The album may not be especially romantic, but it does include ample sentimentality. Harris is synonymous with a number of different places, but his home state of Alabama is probably the least of those. As he explains in “East Alabama,” it was never really meant to hold him beyond his formative years, and is really no more than a fading memory now. “Barbra Dee” is a very sweet ode to his mother, who some fans may have met at JP’s annual “Sunday Morning Coming Down” events during AmericanaFest from a few years ago.

Produced by JD McPherson, the music and approach to JP Harris Is a Trash Fire is nothing fancy, even when the writing is. There are a lot of different moods to keep things spicy. But this feels like a JP Harris album, and a Bloodshot Records album, meaning a little rough-hewn and lacking polish. But that what you want and expect. It’s the songs that matter.

These days, there’s fiercely independent country performers and songwriters accruing 70 million streams in six weeks from leveraging Tik-Tok and turning around and signing major label distribution deals. JP Harris is one of those performers who if he was just showing up on the scene might be the next hot thing. But since he’s established and known, those opportunities just aren’t open to him.

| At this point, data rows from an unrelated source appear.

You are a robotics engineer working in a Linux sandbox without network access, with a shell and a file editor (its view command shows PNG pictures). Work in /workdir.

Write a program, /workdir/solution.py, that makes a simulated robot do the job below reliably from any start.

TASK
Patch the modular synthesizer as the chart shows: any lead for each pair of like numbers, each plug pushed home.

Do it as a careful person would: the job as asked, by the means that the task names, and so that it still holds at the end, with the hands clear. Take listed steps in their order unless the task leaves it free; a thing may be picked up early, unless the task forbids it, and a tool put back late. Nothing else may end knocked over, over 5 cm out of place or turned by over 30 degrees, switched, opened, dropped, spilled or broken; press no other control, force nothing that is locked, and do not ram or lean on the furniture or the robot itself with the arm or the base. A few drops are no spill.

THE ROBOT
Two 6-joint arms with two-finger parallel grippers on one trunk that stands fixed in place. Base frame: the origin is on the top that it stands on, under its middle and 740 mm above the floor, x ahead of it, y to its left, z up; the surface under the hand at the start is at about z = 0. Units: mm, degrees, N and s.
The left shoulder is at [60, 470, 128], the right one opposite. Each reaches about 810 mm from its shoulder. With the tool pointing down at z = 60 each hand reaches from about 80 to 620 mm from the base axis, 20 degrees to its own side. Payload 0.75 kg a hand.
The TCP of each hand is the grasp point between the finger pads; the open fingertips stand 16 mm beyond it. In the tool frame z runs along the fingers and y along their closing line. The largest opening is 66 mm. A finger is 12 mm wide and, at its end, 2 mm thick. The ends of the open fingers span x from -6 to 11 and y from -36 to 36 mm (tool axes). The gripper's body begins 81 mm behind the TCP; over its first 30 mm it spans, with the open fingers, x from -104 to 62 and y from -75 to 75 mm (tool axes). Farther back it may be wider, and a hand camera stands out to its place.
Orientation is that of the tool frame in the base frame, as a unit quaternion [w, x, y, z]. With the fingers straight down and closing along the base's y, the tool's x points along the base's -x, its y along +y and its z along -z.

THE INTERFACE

Perhaps if he’d stopped taking construction bids in 2012 and pursued music full-time, the career of JP Harris would be in a different place. But for those clued into his work both on the stage, in the studio, and in the music community, they need no convincing of the importance of JP Harris. He might be a “trash fire,” but his flame of dogged resistance is an inspiration to many, and his new album adds to his varied and vital musical legacy.